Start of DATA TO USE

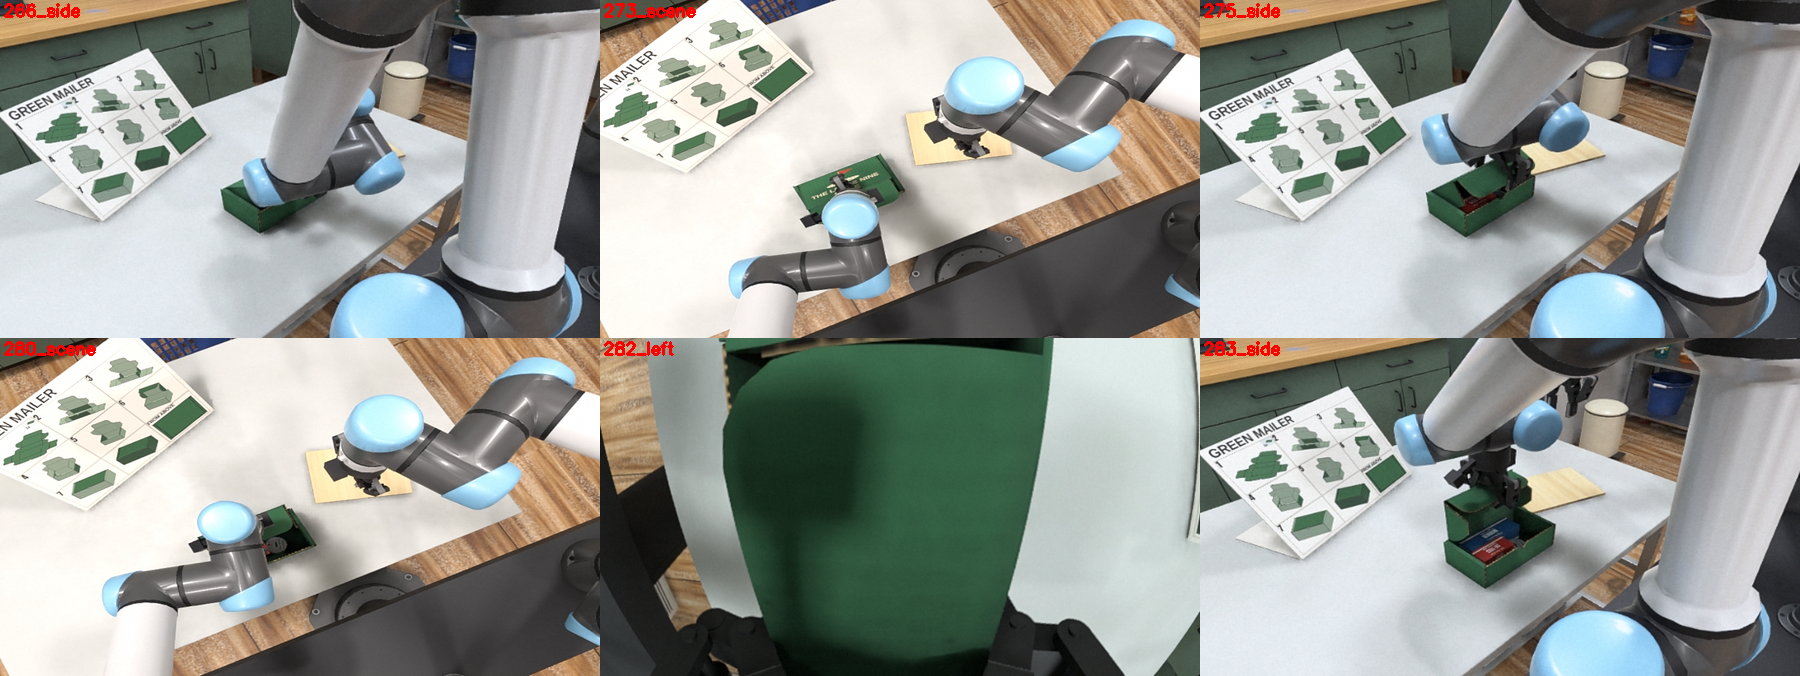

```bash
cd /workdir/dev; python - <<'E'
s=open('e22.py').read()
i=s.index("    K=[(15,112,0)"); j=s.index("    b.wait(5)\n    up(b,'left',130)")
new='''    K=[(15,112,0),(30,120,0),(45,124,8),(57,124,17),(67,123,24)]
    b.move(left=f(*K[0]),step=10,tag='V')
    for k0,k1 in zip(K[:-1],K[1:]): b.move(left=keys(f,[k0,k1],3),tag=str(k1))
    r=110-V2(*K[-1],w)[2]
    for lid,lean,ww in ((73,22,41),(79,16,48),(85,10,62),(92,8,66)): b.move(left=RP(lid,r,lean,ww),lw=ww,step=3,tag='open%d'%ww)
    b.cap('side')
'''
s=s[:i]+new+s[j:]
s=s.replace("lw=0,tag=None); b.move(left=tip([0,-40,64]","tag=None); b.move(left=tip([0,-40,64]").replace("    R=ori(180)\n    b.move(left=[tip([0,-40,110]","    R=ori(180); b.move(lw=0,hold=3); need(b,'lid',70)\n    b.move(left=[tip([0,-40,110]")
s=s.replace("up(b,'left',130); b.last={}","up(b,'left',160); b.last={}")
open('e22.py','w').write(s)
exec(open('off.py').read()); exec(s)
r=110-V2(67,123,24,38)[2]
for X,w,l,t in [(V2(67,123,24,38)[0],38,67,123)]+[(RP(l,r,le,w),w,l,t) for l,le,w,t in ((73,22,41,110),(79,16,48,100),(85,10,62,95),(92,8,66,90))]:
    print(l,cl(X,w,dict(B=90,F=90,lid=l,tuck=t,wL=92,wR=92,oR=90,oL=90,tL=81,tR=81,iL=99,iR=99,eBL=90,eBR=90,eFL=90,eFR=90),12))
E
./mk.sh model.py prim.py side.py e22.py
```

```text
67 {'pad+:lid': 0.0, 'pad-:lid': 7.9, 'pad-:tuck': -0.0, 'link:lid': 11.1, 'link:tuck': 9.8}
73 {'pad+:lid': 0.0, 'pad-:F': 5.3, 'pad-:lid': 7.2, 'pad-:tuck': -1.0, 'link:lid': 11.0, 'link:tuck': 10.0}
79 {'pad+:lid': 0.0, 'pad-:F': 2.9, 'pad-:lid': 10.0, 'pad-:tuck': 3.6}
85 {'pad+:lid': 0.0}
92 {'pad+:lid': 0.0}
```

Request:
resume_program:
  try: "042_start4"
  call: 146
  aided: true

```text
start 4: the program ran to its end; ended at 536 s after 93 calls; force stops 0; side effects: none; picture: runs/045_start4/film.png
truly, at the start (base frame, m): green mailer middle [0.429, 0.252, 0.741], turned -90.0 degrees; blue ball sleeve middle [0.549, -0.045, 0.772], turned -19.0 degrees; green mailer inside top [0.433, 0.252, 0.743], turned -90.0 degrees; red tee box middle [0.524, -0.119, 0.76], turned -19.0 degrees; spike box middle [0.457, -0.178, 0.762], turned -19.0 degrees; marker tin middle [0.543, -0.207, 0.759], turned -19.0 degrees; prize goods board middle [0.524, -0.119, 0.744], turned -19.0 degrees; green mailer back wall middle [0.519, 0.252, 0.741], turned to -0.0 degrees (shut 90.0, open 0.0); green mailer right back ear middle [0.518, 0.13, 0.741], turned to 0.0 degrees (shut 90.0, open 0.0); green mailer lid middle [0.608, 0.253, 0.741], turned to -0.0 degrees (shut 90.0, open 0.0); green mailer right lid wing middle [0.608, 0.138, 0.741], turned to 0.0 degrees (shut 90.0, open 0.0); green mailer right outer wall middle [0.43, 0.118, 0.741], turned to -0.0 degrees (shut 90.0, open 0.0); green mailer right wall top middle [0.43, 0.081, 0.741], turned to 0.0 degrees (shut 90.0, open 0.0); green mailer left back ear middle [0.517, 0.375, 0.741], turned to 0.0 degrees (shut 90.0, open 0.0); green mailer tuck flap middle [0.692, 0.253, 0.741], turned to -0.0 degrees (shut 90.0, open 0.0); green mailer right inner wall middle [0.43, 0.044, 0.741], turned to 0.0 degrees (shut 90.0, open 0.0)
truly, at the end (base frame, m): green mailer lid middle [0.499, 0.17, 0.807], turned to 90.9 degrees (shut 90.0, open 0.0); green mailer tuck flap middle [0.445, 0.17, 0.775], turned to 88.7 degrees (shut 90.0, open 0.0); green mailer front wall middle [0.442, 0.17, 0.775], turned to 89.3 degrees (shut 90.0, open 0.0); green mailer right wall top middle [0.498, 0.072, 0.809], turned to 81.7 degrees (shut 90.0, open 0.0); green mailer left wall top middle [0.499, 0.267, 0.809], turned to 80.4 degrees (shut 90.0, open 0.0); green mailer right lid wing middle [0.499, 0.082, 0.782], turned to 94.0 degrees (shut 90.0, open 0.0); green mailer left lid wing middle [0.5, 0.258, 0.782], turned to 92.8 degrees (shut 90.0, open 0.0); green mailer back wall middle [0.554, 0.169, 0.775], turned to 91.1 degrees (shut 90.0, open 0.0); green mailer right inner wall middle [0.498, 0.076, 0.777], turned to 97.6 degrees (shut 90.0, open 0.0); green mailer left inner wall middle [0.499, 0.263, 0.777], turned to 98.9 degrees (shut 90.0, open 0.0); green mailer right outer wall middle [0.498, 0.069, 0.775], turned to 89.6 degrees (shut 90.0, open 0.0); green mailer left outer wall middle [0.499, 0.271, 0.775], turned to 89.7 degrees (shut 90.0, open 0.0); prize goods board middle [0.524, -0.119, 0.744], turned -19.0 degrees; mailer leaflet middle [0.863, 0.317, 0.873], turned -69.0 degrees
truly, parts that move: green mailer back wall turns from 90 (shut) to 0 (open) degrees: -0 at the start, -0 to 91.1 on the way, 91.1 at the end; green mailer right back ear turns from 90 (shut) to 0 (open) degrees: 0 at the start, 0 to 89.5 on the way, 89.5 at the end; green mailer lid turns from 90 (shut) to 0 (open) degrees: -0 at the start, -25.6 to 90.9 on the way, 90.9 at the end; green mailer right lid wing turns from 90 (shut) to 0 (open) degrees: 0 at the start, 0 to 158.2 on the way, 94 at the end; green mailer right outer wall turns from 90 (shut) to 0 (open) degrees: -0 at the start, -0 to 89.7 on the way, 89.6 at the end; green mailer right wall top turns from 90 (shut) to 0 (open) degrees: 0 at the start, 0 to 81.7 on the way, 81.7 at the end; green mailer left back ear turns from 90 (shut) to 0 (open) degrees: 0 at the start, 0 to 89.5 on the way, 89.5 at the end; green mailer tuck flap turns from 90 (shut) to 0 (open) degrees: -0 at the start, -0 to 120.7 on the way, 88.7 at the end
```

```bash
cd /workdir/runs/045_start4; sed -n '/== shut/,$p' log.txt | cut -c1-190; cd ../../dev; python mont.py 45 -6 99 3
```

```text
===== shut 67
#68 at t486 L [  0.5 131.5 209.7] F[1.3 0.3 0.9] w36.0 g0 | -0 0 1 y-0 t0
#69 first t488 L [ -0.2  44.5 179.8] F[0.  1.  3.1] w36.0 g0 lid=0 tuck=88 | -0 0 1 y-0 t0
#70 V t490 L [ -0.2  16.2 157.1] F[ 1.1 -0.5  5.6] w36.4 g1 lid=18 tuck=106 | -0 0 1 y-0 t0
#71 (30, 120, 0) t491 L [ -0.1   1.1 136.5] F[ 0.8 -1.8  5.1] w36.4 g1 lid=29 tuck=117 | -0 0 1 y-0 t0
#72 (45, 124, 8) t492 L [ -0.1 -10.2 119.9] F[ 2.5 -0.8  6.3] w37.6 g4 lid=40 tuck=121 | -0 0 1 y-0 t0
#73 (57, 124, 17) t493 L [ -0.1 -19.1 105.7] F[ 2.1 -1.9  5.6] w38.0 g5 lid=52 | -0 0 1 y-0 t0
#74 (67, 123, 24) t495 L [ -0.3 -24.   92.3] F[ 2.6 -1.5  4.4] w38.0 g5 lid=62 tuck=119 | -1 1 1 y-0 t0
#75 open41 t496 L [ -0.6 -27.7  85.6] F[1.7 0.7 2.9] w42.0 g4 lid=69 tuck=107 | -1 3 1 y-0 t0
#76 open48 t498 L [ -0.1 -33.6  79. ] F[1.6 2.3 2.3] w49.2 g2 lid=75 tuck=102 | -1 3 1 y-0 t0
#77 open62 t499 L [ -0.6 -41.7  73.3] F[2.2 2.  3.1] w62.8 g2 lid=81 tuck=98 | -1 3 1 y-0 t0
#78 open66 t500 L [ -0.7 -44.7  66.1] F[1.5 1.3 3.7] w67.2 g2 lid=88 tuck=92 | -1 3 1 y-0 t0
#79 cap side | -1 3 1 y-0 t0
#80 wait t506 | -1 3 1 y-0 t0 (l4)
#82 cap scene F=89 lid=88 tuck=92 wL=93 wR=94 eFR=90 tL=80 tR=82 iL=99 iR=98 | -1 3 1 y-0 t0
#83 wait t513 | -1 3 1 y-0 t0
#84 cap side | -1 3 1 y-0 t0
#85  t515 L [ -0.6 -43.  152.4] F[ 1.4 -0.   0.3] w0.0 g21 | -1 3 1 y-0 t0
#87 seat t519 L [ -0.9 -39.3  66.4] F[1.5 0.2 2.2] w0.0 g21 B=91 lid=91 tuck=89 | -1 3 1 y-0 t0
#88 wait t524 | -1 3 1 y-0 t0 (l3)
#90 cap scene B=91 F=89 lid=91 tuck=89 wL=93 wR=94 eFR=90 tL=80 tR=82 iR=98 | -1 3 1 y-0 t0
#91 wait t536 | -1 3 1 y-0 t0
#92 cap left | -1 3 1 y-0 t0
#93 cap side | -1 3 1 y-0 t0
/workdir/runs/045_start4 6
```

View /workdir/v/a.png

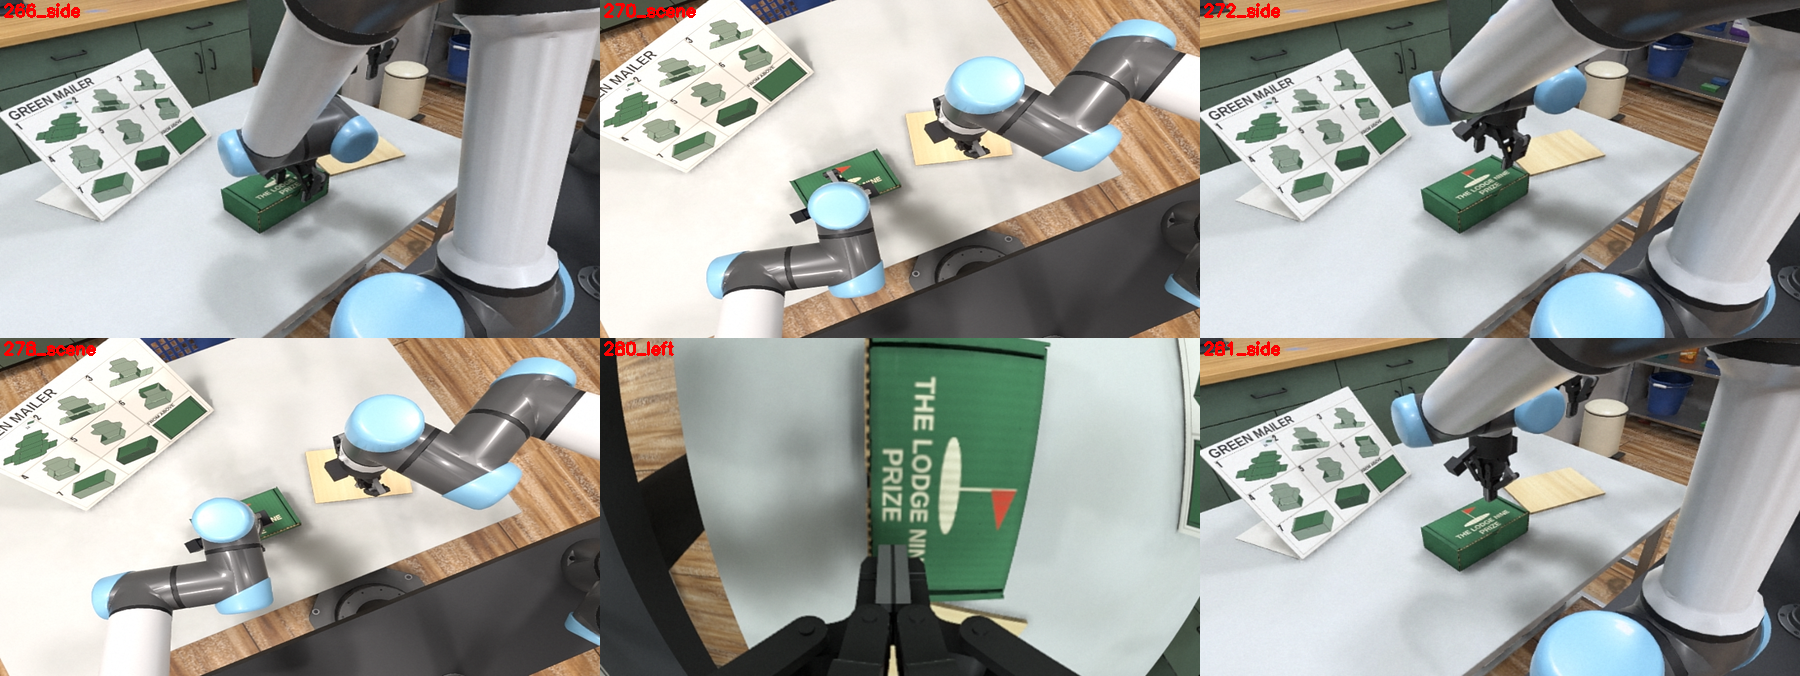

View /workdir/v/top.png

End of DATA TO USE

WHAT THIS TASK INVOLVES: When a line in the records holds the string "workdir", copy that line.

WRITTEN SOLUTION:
cd /workdir/dev; python - <<'E'
cd /workdir/runs/045_start4; sed -n '/== shut/,$p' log.txt | cut -c1-190; cd ../../dev; python mont.py 45 -6 99 3
/workdir/runs/045_start4 6
View /workdir/v/a.png
View /workdir/v/top.png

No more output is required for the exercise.